St. Louis finished fifth in the league with 94 points in 2009–10. He had two 11-game point streaks during the season, the longest in franchise history, and was named to the second All-Star team. Finishing with only 12 penalty minutes on the season, he was voted the recipient of the Lady Byng Memorial Trophy as the NHL player displaying the best combination of skill and sportsmanship. It was the fifth time he had been named a finalist for the award.

He won the Lady Byng Trophy for a second time in 2010–11, the culmination of a season in which St. Louis made his sixth All-Star Game appearance, was named to the second All-Star team for the third time and finished second in league scoring with 99 points (31 goals, 68 assists) only behind Daniel Sedin of the Vancouver Canucks, who finished with 104 points. He was a finalist for the Hart Memorial Trophy for the second time, losing out to Anaheim Ducks forward Corey Perry.

The 2011–12 season was the first under a four-year contract extension signed during the previous campaign. Lightning general manager Steve Yzerman praised St. Louis' importance to the organization when announcing the signing: "Marty means so much to this franchise, both on and off the ice. His hard work and dedication are unsurpassed and we are thrilled that he will finish his career here in Tampa Bay." A durable player, St. Louis held the NHL's third longest "ironman" streak among active players, having played every game since 2005. The streak came to an end at 499 consecutive games played in early December 2011 when he was struck in the face by a shot from teammate Dominic Moore during practice. Despite suffering facial and sinus fractures, he missed only five games due to the injury. The 36-year-old St. Louis finished the season with 74 points (25 goals, 49 assists) in 77 games.

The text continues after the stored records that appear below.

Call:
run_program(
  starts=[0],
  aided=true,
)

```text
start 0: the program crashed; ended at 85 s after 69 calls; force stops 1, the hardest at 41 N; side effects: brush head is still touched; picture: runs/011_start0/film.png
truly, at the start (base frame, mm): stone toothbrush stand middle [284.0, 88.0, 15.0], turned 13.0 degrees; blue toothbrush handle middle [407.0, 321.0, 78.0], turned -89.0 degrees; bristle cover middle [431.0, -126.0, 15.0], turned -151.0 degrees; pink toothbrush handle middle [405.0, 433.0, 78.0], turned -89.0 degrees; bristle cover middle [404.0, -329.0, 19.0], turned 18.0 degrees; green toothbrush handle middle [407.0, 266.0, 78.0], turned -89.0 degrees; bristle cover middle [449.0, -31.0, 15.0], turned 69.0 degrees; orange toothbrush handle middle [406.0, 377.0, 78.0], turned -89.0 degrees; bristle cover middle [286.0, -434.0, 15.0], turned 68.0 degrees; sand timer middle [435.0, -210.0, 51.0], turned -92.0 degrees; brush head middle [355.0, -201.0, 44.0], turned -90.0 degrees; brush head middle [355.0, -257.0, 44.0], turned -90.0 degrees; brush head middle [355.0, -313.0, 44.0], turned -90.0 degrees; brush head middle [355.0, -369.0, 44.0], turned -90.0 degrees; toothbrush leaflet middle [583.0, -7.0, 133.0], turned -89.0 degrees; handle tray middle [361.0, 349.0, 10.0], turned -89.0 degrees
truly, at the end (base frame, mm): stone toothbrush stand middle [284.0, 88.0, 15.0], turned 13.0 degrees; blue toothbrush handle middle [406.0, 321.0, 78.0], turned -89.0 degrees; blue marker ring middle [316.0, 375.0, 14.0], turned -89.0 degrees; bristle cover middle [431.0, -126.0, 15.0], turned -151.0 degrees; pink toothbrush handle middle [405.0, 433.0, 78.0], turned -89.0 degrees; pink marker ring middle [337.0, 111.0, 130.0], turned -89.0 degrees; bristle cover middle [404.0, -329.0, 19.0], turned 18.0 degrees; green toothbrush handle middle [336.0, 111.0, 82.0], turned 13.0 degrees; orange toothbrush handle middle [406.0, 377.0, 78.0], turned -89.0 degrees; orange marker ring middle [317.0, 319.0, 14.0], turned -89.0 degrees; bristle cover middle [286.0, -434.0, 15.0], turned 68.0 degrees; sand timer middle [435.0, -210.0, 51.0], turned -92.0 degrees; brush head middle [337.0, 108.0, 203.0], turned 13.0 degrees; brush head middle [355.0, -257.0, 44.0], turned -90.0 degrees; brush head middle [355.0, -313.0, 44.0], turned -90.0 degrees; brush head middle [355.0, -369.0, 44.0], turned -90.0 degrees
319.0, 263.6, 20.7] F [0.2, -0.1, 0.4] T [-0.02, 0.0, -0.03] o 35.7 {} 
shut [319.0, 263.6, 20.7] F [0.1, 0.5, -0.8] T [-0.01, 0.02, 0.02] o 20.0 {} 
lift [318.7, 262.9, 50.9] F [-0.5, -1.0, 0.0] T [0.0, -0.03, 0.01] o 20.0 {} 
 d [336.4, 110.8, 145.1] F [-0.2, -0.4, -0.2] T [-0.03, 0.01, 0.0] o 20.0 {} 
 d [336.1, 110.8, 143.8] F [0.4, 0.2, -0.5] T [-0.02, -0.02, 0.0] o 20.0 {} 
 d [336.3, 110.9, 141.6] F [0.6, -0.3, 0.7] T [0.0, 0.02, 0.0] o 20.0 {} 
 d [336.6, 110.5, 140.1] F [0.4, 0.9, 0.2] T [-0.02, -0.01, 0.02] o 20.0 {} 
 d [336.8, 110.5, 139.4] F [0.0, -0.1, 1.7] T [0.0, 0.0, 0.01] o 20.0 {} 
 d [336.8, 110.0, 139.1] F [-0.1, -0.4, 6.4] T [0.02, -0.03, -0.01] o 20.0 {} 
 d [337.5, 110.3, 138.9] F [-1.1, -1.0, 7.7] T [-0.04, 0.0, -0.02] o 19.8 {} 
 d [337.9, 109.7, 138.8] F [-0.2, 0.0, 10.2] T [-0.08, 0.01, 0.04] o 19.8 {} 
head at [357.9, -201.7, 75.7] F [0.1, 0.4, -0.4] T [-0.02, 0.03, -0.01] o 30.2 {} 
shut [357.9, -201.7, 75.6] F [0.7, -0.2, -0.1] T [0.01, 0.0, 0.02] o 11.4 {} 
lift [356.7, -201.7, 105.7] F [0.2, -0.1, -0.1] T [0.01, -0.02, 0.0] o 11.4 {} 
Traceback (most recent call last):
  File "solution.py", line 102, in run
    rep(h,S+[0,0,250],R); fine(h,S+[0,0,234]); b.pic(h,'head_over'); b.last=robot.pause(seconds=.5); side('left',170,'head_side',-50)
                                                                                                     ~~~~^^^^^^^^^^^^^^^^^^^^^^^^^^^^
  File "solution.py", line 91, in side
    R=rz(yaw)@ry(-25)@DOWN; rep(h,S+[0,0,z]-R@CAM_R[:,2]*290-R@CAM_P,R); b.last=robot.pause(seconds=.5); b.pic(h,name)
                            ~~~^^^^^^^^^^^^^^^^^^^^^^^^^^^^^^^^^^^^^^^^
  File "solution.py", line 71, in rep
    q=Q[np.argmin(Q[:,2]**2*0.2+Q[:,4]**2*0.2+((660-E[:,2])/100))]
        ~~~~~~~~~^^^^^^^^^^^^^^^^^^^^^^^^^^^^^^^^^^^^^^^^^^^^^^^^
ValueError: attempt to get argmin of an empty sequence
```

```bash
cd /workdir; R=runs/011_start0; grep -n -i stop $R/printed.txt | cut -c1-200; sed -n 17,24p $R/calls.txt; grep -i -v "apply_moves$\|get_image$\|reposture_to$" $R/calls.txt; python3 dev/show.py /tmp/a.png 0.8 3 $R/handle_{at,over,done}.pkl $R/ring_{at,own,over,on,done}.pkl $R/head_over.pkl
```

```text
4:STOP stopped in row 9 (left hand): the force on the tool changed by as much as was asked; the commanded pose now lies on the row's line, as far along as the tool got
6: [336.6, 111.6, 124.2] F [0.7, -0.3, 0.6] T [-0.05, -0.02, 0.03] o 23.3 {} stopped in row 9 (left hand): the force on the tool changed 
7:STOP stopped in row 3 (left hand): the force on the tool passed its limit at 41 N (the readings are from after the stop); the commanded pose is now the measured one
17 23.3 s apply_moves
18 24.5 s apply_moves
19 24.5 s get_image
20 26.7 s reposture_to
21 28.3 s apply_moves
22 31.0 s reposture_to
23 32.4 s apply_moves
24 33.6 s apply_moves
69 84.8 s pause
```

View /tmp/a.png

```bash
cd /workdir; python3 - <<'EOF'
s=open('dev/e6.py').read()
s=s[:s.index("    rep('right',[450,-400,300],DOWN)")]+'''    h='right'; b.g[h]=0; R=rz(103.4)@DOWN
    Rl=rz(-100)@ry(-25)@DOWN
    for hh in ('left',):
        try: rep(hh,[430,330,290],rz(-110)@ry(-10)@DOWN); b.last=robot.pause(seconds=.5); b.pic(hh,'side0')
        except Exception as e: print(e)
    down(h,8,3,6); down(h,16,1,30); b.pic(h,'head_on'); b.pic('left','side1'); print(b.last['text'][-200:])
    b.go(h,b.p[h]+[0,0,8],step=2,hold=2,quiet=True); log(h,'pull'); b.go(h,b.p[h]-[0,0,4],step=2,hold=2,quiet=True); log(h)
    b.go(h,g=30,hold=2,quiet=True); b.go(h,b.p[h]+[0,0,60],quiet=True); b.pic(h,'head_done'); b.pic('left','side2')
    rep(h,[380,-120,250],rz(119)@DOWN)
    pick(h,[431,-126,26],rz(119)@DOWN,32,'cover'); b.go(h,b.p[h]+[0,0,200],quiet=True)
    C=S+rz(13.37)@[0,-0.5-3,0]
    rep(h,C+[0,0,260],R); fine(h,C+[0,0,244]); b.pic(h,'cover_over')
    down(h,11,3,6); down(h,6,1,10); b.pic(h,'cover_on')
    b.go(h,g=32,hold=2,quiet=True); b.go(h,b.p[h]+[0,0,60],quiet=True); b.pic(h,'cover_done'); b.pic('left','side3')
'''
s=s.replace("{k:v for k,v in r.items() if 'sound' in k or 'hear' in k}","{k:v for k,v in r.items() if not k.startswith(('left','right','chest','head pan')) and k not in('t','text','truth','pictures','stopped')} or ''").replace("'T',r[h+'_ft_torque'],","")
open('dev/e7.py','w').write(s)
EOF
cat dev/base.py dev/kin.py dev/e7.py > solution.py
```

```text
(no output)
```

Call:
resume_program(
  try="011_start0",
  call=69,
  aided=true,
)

In the lockout-shortened 2012–13 season, St. Louis led the NHL with 43 assists, and his 60 points were enough to capture his second Art Ross Trophy as the NHL's leading scorer. After the season, he was named a second team All-Star. With only 14 penalty minutes on the season, St. Louis also won his third Lady Byng Trophy.

The Lightning named St. Louis the ninth captain in franchise history prior to the 2013–14 season. He replaced Vincent Lecavalier, who departed Tampa in the off-season. St. Louis played his 1,000th NHL game on November 19, 2013, against the Los Angeles Kings. He is the 286th player in NHL history to reach the milestone, but only the 16th undrafted player to do so since the creation of the universal NHL entry draft in 1969. In his 1,000th game, he recorded an assist on a goal scored by Valtteri Filppula. St. Louis set a career high and tied a Lightning franchise record by scoring four goals in a January 18, 2014, game against the San Jose Sharks. His 600th career assist came two weeks later on a goal scored by Victor Hedman in a 5–3 loss to the Ottawa Senators on January 30.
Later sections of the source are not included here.